IV День X - 4
Мужчина без женщины дичает: несколько дней одиночества - и он перестает бриться, мыться, урчит по-звериному. Человеку понадобилось несколько миллионов лет, чтобы прийти к цивилизации, а вернуться в неандертальское состояние можно дней за шесть. Я все больше похожу на обезьяну. Чешу между ног, ковыряю в носу и ем козявки, хожу раскорякой. За столом набрасываюсь на жратву, ем руками, закидываю в себя, как в помойку, все подряд: колбасу со жвачкой, сырные чипсы с молочным шоколадом, кока-колу с вином. После еды рыгаю, пукаю и харкаю. Вот вам портрет молодого французского писателя-авангардиста.
Алиса явилась сюрпризом. Она закрыла мне руками глаза на рынке в Моле, хотя я ждал ее приезда только через три дня.
- Угадай, кто это?
- No se[31]. Матильда?
- Мерзавец!
- Алиса!
Мы упали друг другу в объятия.
- Ну ты даешь, вот это сюрприз так сюрприз!
Черт, кто меня тянул за язык?
- Признайся, ты ведь не ждал меня, а? Кстати, кто такая Матильда?
- Да так... Жан-Жорж вчера подцепил аборигенку.
Если это и не называется счастьем, то, во всяком случае, очень на него смахивает: мы лакомимся местной ветчиной на пляже, вода теплая, Алиса загорела, и глаза у нее стали совсем зелеными. После обеда мы ложимся вздремнуть. Я слизываю морскую соль с ее спины. Сна у нас ни в одном глазу. Пока мы занимаемся любовью, Алиса мне перечисляет, сколько парней в Париже умоляли ее бросить меня. А я подробно рассказываю вчерашний эротический сон. Почему у всех женщин, которых я люблю, такие холодные ноги?

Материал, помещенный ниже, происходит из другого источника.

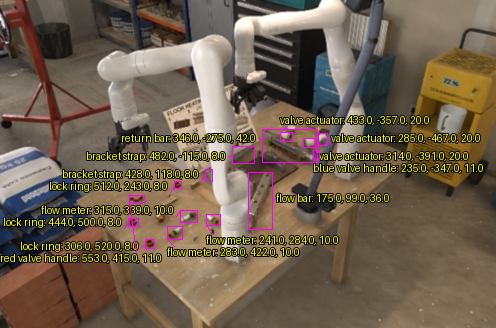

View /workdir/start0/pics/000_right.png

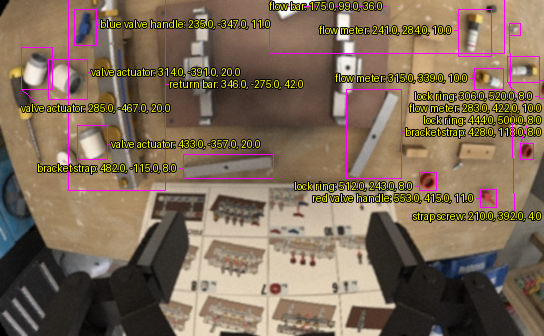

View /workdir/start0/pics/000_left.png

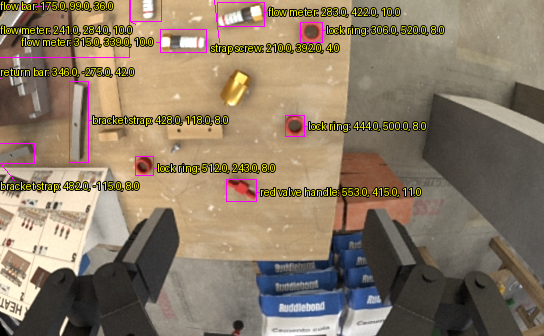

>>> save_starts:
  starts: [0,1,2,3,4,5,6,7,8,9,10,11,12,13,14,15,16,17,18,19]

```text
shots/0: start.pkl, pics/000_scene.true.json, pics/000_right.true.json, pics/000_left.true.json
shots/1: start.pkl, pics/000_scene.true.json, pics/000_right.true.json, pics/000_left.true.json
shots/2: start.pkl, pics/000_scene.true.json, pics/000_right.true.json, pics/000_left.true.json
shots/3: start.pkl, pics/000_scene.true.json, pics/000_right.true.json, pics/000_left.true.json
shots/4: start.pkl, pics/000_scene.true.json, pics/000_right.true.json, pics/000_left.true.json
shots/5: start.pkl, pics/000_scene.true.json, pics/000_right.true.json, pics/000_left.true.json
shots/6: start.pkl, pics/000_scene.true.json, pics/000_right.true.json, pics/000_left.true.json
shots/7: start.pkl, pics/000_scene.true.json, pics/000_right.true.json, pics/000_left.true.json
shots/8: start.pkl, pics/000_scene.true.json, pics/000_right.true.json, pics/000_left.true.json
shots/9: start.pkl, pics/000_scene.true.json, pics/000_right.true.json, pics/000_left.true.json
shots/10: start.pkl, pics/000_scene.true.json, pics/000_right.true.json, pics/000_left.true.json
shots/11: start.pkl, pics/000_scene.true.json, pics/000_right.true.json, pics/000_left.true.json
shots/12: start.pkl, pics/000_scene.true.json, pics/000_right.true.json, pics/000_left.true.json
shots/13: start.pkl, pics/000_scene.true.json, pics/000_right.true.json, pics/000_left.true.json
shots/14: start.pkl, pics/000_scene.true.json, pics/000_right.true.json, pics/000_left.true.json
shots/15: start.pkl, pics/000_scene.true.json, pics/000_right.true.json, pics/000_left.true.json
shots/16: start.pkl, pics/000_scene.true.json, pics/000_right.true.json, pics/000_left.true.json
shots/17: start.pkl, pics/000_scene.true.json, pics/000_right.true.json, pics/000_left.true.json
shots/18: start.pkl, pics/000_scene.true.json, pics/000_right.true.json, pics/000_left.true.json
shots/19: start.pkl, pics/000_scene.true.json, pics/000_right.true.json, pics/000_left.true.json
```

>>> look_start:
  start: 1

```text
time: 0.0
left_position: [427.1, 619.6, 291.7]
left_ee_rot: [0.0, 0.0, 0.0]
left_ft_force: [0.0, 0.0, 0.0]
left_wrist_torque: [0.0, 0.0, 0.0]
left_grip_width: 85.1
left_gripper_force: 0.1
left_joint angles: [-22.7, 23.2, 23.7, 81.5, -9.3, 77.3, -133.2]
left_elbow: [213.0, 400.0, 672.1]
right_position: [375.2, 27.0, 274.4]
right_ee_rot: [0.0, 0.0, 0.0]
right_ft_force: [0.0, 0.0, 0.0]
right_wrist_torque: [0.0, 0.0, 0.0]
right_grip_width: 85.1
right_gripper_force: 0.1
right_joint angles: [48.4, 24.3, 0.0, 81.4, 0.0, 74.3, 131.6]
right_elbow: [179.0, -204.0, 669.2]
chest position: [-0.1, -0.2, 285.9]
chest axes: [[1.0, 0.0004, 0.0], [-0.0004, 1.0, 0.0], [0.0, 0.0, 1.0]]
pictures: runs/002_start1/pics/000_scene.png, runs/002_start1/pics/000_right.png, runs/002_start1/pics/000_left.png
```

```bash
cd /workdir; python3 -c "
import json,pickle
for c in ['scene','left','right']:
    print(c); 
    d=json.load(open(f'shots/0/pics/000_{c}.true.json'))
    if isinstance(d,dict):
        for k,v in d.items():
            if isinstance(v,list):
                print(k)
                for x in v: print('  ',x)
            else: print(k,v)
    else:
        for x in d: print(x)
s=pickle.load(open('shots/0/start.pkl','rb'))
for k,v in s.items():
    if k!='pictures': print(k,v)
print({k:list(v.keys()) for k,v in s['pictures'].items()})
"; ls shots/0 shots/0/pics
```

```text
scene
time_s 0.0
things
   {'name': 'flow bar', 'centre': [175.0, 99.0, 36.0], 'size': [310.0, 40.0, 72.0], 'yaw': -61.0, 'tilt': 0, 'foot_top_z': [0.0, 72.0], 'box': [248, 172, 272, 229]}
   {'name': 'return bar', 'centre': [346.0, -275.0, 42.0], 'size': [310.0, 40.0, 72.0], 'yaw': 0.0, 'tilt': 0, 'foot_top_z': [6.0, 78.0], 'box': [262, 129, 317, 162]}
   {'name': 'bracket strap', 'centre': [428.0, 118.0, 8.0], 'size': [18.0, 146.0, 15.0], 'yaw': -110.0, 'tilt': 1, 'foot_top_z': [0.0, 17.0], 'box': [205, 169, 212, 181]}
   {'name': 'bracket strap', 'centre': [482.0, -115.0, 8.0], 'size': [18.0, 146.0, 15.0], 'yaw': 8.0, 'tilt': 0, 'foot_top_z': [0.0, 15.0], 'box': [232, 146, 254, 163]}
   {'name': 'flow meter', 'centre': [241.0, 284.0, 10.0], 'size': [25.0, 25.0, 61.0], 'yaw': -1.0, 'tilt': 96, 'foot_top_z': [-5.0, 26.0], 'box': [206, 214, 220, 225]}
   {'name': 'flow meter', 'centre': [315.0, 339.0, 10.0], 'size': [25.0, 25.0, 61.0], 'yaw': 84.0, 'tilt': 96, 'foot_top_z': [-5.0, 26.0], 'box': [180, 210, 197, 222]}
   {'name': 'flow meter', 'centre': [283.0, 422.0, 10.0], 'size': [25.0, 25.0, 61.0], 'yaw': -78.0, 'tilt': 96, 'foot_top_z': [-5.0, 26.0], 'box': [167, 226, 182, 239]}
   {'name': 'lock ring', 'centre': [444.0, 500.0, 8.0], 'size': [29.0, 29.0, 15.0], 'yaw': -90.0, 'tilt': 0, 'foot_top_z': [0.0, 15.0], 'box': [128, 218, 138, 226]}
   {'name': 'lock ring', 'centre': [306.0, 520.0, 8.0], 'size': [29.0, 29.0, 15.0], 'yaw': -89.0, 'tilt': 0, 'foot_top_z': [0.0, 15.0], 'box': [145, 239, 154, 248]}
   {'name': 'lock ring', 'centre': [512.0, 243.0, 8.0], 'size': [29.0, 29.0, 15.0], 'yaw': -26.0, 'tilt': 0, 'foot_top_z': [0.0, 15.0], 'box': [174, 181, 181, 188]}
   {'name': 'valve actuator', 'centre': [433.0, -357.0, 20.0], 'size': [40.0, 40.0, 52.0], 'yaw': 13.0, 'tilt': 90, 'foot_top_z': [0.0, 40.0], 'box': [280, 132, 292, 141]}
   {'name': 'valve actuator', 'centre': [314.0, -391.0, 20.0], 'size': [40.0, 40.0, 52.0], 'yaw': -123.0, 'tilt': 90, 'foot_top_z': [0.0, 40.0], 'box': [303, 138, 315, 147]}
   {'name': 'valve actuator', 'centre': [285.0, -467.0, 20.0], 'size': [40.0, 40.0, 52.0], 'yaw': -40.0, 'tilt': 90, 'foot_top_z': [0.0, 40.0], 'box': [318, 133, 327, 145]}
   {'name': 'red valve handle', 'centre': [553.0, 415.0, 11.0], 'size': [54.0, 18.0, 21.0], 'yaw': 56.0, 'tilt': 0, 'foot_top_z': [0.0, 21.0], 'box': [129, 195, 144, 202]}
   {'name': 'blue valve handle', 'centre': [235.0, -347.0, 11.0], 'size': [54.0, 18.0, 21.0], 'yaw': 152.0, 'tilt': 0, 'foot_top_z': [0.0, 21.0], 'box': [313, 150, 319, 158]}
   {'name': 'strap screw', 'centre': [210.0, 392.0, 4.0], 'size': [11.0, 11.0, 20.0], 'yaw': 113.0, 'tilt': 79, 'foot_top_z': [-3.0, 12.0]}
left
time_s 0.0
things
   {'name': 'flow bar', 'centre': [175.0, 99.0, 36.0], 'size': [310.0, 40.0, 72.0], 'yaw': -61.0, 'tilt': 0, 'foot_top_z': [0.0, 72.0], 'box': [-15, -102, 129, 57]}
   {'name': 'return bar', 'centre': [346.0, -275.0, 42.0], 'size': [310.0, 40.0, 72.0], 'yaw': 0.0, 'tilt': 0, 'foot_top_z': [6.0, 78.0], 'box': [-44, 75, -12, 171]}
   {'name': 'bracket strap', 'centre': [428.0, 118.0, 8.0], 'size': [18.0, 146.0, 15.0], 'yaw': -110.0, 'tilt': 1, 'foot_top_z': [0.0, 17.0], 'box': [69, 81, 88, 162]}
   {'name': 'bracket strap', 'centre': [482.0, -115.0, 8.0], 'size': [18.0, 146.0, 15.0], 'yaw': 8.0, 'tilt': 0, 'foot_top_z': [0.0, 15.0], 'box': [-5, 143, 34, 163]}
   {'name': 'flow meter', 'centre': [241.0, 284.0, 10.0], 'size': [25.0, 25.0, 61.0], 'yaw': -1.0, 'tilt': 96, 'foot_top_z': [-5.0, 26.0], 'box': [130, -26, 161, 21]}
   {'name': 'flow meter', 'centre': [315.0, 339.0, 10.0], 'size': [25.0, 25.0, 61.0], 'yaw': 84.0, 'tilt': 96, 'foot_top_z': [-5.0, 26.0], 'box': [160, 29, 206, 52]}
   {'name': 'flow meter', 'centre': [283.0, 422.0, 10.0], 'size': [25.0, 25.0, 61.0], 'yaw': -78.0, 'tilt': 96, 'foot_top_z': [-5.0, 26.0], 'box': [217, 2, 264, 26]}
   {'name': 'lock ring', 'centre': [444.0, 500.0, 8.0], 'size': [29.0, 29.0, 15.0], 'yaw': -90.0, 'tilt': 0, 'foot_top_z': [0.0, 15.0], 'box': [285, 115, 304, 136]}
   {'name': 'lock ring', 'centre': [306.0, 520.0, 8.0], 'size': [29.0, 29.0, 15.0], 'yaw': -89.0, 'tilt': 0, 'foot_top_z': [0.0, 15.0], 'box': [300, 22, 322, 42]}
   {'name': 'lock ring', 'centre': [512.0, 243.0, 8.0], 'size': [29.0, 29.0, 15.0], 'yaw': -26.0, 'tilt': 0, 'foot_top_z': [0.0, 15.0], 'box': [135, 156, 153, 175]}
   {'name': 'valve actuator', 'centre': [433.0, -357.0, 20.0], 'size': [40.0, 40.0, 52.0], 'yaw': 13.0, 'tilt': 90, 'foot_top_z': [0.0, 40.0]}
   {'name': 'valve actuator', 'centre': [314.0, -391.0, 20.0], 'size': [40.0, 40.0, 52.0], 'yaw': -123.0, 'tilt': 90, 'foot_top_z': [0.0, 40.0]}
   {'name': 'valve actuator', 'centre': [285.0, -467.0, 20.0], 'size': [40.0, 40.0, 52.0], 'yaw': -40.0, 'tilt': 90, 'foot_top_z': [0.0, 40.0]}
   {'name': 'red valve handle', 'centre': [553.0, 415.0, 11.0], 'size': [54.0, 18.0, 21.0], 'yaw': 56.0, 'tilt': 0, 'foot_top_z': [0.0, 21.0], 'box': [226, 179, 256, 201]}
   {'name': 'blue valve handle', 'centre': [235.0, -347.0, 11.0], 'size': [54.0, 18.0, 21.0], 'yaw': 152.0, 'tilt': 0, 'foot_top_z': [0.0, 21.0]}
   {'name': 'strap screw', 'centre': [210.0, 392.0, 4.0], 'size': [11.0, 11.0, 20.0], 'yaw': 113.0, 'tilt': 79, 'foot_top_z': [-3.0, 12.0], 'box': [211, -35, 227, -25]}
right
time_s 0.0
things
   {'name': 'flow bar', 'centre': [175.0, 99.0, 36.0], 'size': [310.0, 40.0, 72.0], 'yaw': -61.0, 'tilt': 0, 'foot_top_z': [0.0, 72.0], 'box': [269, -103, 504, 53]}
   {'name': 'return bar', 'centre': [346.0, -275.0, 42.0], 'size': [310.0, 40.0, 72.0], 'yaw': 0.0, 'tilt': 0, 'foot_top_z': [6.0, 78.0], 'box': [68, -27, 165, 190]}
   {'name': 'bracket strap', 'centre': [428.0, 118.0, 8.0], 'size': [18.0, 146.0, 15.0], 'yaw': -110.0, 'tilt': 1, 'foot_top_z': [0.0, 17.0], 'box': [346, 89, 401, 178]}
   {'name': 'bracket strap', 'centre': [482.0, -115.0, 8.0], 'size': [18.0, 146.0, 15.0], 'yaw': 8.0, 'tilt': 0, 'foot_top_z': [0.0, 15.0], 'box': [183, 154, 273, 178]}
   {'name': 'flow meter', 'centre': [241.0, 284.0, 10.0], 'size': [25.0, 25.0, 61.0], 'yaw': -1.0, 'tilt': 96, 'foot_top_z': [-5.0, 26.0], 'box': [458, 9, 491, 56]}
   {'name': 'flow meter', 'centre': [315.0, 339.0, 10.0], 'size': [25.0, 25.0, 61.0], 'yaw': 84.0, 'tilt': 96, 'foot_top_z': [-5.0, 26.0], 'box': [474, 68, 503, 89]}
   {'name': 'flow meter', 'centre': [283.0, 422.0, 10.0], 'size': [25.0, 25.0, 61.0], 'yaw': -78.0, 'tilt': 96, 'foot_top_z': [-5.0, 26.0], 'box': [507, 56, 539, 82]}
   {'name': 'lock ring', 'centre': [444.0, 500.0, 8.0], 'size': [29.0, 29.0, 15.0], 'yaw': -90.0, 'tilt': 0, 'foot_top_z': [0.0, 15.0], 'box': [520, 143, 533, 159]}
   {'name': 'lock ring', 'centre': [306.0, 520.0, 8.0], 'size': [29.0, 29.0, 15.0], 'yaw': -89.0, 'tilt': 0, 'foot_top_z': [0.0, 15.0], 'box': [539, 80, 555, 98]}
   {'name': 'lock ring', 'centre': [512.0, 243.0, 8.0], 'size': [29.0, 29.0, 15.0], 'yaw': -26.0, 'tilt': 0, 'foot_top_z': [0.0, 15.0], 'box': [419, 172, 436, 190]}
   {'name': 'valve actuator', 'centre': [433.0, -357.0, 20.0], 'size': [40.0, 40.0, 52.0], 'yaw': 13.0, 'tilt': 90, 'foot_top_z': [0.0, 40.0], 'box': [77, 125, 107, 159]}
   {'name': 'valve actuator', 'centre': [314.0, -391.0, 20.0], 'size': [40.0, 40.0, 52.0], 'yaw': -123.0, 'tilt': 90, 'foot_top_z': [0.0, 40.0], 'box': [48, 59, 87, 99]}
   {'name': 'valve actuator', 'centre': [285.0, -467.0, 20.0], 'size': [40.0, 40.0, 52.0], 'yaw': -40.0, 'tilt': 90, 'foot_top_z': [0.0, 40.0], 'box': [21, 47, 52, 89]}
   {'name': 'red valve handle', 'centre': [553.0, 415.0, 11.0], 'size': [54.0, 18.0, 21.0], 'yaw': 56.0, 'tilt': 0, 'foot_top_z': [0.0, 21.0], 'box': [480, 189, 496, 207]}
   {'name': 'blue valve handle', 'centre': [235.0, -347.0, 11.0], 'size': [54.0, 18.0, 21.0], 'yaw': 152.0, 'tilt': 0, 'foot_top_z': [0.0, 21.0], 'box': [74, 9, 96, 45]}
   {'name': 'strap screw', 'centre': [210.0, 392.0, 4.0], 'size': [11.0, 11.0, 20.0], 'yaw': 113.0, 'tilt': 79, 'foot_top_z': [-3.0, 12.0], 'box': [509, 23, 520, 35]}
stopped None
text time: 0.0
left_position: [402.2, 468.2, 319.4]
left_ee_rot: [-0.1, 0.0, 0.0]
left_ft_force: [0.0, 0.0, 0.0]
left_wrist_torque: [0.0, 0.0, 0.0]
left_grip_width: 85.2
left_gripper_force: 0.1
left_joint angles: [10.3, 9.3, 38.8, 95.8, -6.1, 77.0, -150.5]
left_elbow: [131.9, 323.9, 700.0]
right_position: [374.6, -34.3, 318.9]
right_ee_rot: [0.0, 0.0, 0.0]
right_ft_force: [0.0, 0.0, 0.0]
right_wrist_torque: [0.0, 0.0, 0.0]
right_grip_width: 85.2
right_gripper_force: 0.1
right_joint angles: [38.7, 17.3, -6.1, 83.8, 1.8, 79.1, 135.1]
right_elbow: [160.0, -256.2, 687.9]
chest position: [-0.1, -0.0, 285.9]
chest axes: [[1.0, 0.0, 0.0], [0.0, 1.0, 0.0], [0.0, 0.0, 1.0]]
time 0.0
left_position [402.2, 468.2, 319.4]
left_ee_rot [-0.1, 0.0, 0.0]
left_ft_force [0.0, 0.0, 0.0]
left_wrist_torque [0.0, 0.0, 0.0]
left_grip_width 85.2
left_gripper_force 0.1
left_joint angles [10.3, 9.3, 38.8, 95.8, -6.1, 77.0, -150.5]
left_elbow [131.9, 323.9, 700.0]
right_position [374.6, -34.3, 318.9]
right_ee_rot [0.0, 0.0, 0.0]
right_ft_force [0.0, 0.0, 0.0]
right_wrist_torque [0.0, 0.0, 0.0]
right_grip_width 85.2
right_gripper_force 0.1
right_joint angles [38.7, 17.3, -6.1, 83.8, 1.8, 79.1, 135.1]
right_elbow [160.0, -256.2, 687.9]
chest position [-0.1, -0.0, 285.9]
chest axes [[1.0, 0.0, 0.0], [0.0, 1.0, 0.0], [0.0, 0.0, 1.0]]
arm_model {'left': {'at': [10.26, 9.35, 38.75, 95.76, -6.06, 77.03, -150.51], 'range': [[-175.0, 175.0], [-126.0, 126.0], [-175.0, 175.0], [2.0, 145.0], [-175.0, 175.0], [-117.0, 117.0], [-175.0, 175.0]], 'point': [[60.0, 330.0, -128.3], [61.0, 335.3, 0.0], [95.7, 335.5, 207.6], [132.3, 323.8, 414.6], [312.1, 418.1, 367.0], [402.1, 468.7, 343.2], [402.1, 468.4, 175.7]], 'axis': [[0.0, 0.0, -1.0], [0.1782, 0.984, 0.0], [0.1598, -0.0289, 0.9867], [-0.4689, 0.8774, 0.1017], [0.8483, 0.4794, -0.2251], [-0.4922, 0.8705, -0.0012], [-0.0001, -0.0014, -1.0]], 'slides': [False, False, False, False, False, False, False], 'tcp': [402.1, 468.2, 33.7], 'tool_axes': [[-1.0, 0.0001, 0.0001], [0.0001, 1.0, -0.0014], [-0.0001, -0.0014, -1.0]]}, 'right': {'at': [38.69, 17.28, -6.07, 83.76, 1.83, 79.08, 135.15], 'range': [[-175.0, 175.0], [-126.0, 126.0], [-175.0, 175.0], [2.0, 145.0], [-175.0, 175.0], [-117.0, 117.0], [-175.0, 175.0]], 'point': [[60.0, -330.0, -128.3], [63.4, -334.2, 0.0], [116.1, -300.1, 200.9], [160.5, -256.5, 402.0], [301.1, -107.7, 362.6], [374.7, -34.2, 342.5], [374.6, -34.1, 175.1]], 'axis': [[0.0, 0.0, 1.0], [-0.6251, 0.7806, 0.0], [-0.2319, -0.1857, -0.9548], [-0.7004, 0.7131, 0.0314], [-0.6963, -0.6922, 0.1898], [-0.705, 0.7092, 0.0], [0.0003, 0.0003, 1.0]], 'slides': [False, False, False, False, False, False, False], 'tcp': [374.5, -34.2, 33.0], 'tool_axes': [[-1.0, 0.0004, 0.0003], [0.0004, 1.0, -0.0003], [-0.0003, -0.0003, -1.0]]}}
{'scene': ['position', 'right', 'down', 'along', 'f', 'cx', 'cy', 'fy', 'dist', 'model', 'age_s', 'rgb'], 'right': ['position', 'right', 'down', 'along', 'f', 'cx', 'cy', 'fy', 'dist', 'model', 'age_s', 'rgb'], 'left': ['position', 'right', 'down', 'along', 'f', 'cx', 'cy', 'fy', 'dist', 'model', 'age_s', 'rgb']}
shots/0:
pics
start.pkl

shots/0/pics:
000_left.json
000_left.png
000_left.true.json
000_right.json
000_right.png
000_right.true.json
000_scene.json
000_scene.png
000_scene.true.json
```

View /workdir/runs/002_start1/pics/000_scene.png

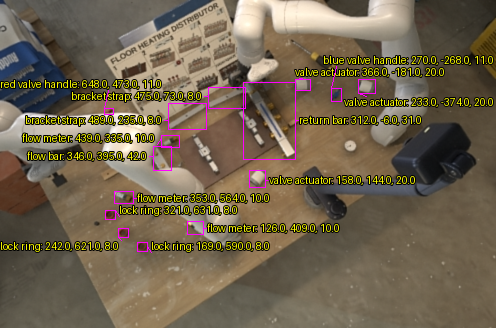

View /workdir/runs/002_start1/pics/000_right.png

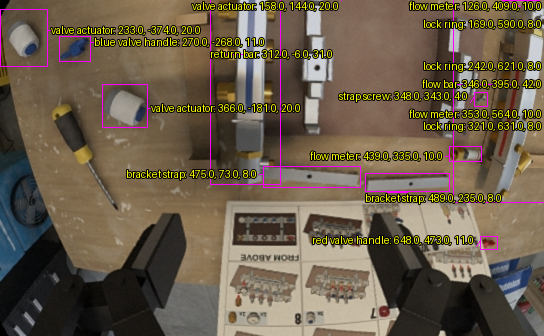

Жан-Жорж с Матильдой присоединяются к нам перед ужином. Вид у них очень влюбленный. Они успели выяснить, что оба потеряли в этом году отцов.
- Но для меня это тяжелее, потому что я женщина, - вздыхает Матильда.
- Терпеть не могу женщин, влюбленных в своих отцов, особенно в покойных, - говорит Жан-Жорж.
- Не влюблены в своих отцов только фригидные женщины и лесбиянки, - уточняю я.
Алиса и Матильда танцуют вдвоем - ни дать ни взять, две сестрички-кровосмесительницы. Хорошо, мы не успели ничего испортить, расстаемся с сожалением и отыгрываемся каждый у себя в комнате.
Перед тем, как уснуть, я совершаю наконец революционный поступок - снимаю часы. Чтобы любовь жила вечно, достаточно забыть о времени. Это современный мир убивает любовь. Может, тут нам и поселиться? Здесь все недорого. Я буду посылать статьи в Париж по факсу, возьму аванс в нескольких издательствах, время от времени можно проворачивать рекламную кампанию через Интернет...
И будем мы подыхать со скуки.
Черт, опять эта тревога. Я чую близкую опасность. Я сам себе осточертел. Вот бы кто-нибудь сказал мне, чего я хочу. Никуда не денешься, временами наша страсть становится нежностью. Неужели механизм опять запущен? Надо восполнять эндорфины. Я люблю ее - и все-таки боюсь, как бы мы не заскучали. Иногда мы нарочно играем в зануд. Она говорит мне:
- Ладно, схожу-ка я в магазин... Скоро вернусь...
Я отвечаю:
- А потом пойдем гулять...
- Собирать розмарин...
- Обедать на пляже...
- Покупать газеты...
- Ничего не делать...
- Или покончим с собой...
- На Форментере - умереть красиво можно только одним-единственным способом - упасть с велосипеда, как певица Нико[32].
Если мы шутим на эту тему, говорю я себе, значит, все еще не так страшно.
Напряжение возрастает. Через четыре дня будет ровно три года, как я живу с Алисой.